Hearn clarifies that he doesn’t want to replace the pink ribbon that has served as the organization’s icon for decades, but is instead interested in giving men a symbol to show their support in the fight against the disease.
“We want to reach beyond the checkbook. Men should have a symbol beyond what they’re giving and what they’re doing. And what’s more manly than a bow tie?” Hearn laughs. “A pink one, that’s what.”
THE LESSON
In a short time, the Grey Street Formal team has owned the passion by which they are now driven — the passion of the pink bow tie. But Hearn is the first to admit that Brown was his inspiration, and that it wouldn’t have happened without her.
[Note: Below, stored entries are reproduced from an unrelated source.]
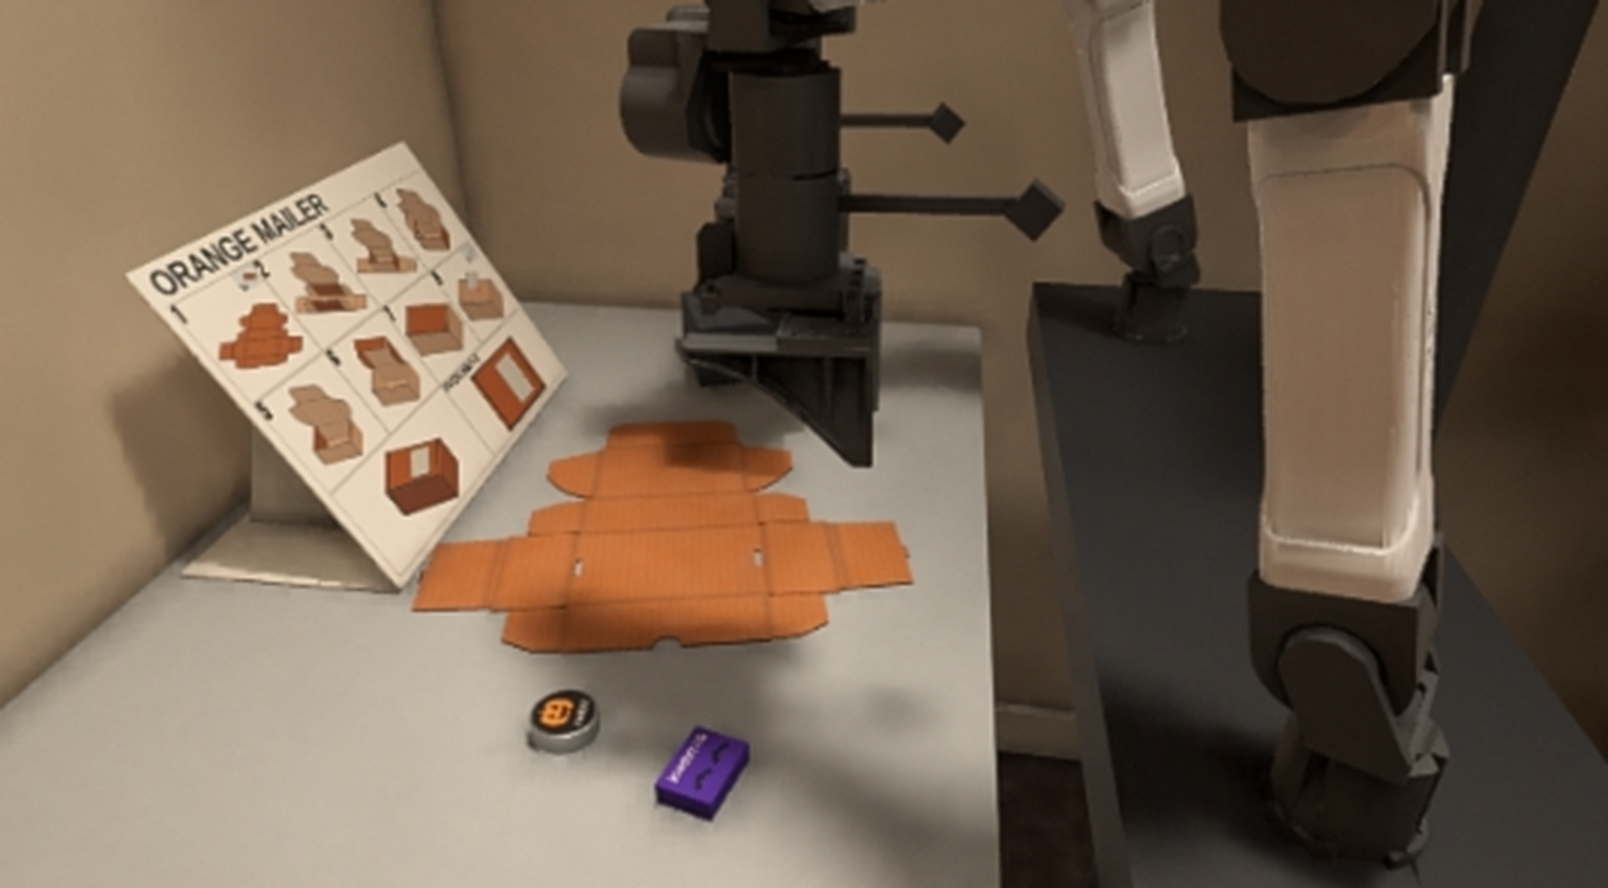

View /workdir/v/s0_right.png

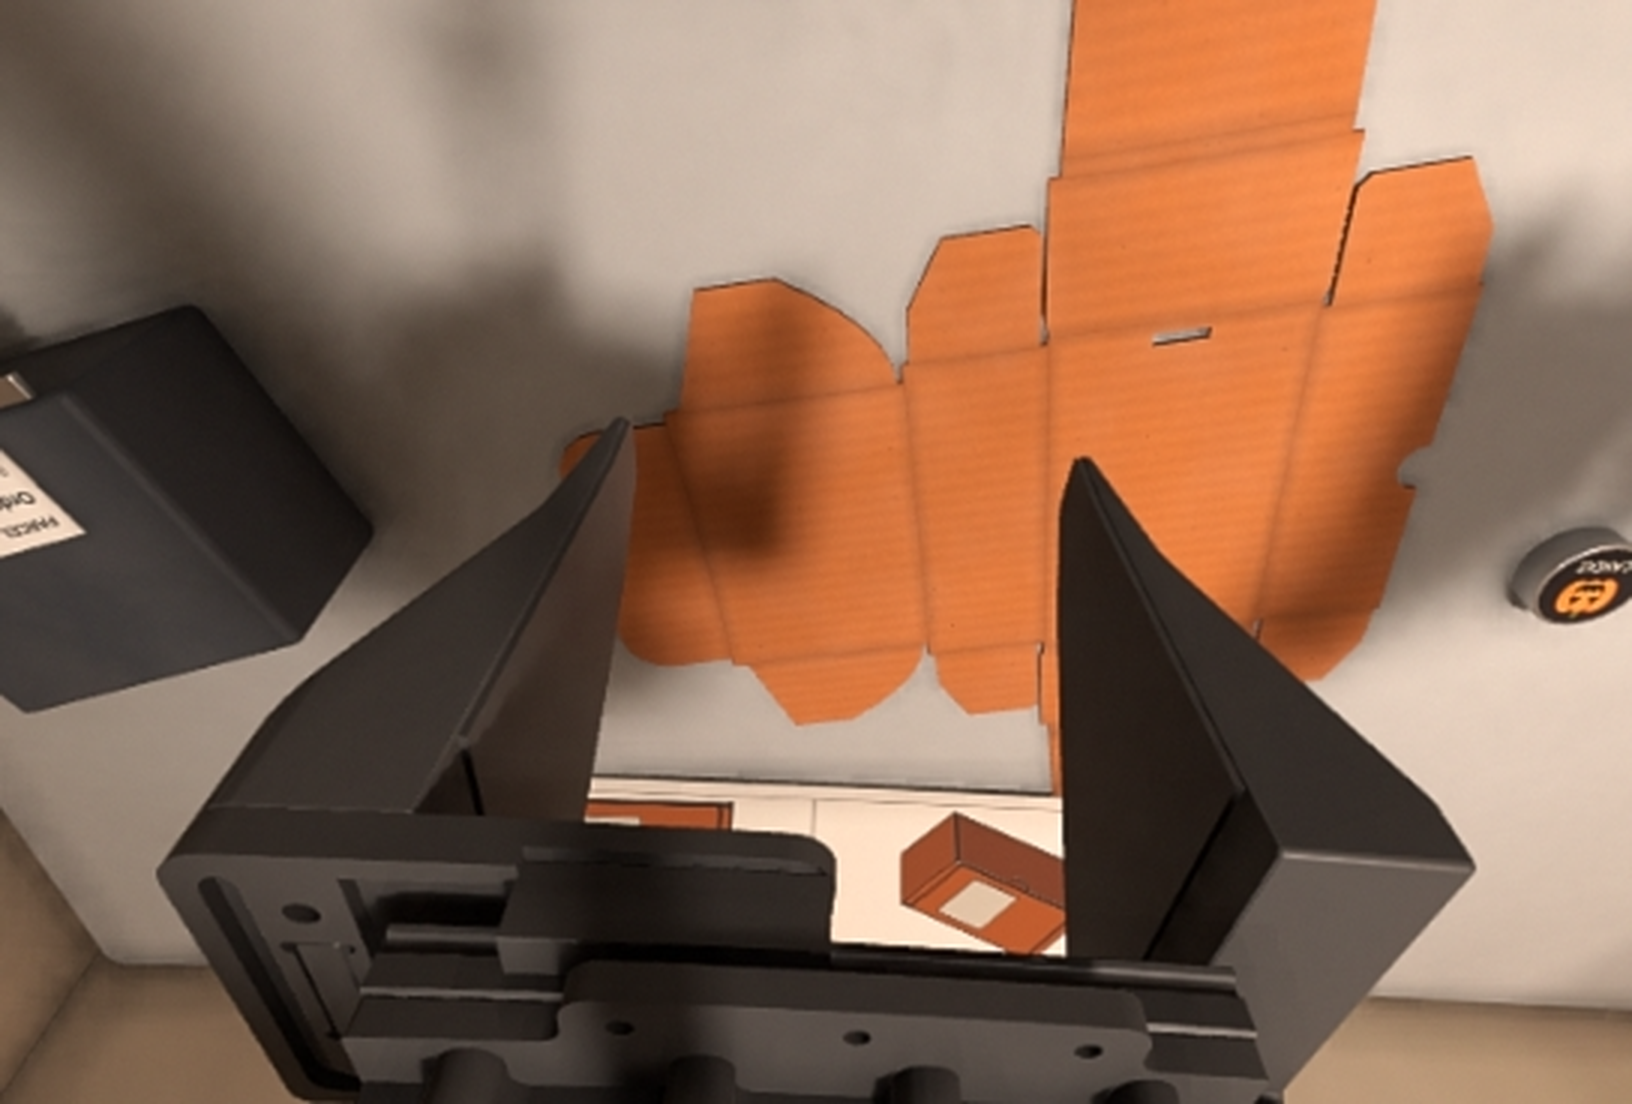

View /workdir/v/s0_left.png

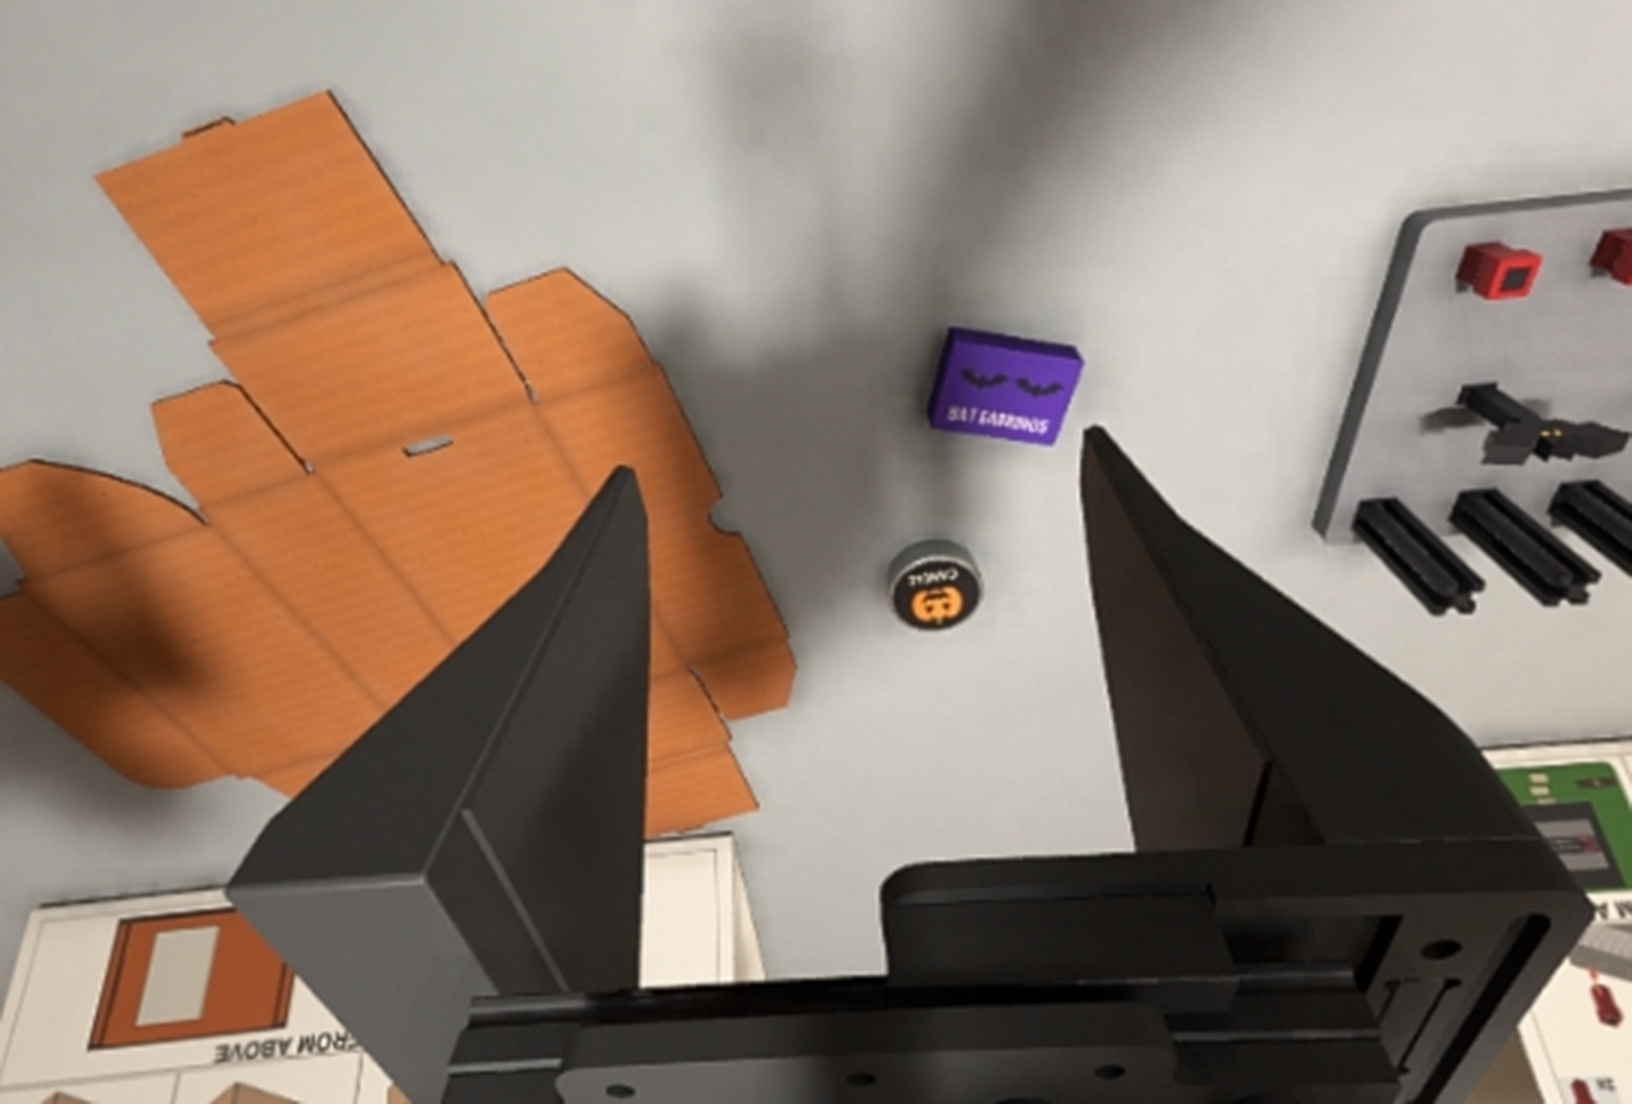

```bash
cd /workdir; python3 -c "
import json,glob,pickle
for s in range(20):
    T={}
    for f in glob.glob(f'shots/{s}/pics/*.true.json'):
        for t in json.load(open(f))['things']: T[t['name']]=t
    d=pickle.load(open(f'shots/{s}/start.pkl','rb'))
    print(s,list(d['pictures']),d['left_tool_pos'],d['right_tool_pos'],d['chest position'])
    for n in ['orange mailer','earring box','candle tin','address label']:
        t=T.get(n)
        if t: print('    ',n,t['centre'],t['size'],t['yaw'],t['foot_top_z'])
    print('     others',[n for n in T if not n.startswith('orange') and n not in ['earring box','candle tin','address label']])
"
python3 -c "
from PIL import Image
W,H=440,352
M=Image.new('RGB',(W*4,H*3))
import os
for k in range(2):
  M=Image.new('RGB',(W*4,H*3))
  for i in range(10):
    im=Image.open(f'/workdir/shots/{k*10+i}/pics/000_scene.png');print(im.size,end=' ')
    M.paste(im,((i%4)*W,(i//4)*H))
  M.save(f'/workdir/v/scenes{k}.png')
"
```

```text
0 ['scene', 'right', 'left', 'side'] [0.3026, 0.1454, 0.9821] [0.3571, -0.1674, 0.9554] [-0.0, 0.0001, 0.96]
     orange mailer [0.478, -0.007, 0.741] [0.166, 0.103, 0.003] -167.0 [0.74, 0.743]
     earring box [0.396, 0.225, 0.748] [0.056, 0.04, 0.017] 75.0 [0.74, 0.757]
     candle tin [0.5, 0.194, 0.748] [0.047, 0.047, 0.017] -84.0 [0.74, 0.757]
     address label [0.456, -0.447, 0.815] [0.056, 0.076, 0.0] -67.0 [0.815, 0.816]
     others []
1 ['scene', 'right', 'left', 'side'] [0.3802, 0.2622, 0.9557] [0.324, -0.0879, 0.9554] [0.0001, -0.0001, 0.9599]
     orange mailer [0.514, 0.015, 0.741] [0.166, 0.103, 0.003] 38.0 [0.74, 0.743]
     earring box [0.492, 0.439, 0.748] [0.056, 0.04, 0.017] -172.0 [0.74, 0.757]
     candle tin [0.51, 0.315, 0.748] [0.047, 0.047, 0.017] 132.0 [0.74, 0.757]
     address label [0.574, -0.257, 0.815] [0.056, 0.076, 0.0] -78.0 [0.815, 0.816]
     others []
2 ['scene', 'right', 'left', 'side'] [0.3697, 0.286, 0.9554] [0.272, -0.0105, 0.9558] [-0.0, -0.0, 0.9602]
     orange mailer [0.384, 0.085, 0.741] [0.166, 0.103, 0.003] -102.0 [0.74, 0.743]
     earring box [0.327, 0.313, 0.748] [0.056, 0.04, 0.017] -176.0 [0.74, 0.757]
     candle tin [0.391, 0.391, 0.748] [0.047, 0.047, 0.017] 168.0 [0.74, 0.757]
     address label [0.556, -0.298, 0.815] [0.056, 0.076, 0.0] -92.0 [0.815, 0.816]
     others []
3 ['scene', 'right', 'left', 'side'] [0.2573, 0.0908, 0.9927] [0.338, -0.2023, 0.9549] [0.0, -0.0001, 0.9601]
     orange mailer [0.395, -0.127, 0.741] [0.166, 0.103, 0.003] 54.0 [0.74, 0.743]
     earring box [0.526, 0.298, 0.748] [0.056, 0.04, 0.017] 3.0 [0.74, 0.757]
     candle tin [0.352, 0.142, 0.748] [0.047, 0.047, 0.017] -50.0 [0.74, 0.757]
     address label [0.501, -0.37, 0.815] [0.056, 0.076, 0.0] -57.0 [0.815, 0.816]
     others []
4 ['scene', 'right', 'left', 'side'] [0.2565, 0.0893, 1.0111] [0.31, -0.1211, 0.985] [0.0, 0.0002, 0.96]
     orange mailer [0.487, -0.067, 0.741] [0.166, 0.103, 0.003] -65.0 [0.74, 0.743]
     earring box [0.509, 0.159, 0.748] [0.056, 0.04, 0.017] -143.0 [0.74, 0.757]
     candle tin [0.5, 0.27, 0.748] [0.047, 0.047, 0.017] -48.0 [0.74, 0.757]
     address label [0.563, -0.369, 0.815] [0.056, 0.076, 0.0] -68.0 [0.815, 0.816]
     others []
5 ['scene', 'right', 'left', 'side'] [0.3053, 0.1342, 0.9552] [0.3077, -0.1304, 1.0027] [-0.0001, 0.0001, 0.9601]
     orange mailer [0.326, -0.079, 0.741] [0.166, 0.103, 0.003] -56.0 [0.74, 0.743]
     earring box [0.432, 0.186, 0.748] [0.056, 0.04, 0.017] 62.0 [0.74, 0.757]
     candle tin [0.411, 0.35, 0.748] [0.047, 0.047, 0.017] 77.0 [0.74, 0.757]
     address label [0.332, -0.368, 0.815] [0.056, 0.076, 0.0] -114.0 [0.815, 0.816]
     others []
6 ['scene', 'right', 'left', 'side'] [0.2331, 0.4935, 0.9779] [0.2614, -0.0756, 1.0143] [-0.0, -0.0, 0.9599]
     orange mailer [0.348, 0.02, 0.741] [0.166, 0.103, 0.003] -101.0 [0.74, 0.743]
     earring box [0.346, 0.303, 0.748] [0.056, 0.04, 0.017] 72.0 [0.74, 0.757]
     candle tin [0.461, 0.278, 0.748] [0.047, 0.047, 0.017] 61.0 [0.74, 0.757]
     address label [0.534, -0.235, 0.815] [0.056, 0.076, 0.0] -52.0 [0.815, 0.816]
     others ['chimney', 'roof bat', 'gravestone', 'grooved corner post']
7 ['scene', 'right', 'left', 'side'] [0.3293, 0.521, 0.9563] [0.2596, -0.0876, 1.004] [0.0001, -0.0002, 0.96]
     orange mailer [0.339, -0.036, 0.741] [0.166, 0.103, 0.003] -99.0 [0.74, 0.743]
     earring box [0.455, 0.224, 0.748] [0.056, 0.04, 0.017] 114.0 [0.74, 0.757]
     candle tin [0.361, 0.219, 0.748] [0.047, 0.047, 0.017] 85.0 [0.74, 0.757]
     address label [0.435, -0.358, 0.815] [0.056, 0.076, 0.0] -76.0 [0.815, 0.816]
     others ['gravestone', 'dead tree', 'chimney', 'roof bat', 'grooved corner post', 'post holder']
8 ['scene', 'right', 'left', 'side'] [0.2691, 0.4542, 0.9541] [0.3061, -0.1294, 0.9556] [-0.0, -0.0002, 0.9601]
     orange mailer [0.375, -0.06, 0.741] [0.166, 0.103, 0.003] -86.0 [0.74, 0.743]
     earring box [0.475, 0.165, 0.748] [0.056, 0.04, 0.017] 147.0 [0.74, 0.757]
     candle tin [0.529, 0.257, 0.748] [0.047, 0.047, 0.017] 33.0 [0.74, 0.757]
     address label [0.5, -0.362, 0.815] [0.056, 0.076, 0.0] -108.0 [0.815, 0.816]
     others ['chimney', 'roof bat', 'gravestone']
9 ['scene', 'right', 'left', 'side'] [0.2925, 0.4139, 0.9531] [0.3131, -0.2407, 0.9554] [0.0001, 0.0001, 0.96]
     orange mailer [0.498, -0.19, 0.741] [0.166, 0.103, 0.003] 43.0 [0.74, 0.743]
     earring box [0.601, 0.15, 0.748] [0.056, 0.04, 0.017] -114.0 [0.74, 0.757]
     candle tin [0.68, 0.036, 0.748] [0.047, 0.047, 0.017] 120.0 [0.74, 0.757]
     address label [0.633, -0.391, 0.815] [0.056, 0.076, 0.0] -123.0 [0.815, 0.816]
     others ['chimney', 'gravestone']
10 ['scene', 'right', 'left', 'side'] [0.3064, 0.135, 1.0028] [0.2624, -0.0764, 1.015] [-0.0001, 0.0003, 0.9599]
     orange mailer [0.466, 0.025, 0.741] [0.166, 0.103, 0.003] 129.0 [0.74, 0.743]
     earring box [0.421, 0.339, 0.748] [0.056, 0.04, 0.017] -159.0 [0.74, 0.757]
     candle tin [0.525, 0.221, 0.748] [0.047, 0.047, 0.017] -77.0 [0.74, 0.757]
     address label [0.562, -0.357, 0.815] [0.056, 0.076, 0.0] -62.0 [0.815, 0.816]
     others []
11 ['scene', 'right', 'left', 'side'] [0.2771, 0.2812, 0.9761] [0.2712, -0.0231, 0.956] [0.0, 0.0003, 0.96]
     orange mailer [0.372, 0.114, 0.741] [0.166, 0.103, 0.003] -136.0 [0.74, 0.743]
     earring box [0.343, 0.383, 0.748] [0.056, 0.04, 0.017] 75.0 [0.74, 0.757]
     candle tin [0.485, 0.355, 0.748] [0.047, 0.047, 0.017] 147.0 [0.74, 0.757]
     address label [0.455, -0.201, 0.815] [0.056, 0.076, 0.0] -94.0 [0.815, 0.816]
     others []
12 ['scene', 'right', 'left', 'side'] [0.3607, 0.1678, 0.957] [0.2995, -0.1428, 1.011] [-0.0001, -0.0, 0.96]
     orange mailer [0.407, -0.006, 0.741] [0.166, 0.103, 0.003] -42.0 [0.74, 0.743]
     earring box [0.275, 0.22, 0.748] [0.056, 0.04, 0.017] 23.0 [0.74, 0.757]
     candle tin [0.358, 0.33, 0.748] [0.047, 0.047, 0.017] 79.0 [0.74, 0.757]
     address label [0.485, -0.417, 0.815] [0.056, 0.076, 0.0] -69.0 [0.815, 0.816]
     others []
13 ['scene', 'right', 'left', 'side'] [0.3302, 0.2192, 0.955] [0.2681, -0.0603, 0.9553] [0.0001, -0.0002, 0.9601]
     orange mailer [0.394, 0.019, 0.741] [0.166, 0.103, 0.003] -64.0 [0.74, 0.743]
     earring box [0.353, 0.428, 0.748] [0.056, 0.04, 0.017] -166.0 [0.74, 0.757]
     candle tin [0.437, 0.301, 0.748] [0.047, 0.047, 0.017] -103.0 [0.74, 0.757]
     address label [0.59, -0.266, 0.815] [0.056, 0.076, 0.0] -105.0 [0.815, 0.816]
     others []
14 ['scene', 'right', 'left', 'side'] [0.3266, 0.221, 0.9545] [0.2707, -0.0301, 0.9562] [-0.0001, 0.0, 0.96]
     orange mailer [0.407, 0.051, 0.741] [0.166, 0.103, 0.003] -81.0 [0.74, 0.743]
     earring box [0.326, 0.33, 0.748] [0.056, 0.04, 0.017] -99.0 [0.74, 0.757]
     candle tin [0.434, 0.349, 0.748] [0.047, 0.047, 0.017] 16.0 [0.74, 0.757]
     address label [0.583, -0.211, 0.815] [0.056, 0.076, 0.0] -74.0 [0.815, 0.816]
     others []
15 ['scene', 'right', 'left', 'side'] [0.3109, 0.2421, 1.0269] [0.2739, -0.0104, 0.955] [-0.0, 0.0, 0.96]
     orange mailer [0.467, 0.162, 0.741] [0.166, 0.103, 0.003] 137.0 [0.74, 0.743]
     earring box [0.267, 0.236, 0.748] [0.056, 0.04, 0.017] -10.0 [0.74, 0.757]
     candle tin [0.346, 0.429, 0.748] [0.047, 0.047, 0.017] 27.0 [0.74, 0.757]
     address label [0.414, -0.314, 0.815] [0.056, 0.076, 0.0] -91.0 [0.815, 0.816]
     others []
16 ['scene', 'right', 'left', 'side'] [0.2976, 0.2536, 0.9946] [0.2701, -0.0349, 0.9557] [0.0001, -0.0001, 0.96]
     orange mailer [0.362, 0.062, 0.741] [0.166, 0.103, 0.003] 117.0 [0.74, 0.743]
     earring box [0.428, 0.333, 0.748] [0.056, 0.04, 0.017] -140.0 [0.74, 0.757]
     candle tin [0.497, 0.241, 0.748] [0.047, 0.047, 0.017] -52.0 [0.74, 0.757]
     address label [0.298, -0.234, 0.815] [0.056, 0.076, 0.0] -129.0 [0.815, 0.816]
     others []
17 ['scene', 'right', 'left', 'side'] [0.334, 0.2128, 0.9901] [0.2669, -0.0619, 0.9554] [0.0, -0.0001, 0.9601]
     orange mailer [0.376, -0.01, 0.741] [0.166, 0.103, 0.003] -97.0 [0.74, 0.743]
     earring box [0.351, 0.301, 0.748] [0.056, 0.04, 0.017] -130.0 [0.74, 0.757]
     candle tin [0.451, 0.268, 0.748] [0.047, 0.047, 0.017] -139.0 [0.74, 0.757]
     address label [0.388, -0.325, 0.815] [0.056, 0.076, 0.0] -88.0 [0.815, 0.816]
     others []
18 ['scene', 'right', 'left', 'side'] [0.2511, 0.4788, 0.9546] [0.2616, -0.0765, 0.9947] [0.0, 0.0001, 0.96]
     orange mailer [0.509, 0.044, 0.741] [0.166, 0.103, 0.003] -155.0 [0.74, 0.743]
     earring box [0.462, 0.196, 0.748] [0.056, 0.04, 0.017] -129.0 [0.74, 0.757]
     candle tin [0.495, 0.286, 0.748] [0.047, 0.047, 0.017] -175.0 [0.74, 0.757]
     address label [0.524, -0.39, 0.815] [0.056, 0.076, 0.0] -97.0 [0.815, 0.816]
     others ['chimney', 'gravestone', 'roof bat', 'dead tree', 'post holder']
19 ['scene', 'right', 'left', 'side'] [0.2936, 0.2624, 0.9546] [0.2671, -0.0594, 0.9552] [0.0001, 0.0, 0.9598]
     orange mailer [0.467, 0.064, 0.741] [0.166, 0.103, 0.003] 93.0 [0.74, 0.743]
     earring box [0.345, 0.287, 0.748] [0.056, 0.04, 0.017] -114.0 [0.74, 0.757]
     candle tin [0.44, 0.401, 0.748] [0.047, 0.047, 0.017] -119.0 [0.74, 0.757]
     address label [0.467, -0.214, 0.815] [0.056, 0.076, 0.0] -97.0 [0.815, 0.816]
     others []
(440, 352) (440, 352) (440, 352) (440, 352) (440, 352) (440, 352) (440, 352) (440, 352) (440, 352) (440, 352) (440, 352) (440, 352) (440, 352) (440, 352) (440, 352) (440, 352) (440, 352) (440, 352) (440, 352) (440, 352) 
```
“God, Patricia. She’s just her. I’ve never seen somebody be put in such a horrible situation, to have this happen to her again. Most people would throw in the towel, and just say, ‘Forget it,’ and most people wouldn’t blame them, or blame her if she was going to be like, ‘The universe hates me. God hates me.’ I wouldn’t blame her for that attitude. But she has flipped that on its head and said, ‘I know my lifespan. I know where I’m at. And I am going to appreciate every second of it.’ Unfortunately, there are girls being born in the next few months that, when they grow, they are going to develop breast cancer. It’s going to happen, and we need role models like Patricia. They need role models like that.”
As for that lesson Hearn has learned from Brown?
“You can take one of two roads. You can be gloomy and depressed and just continue to die every day, or you can die ONE day, and live every second up to that point.”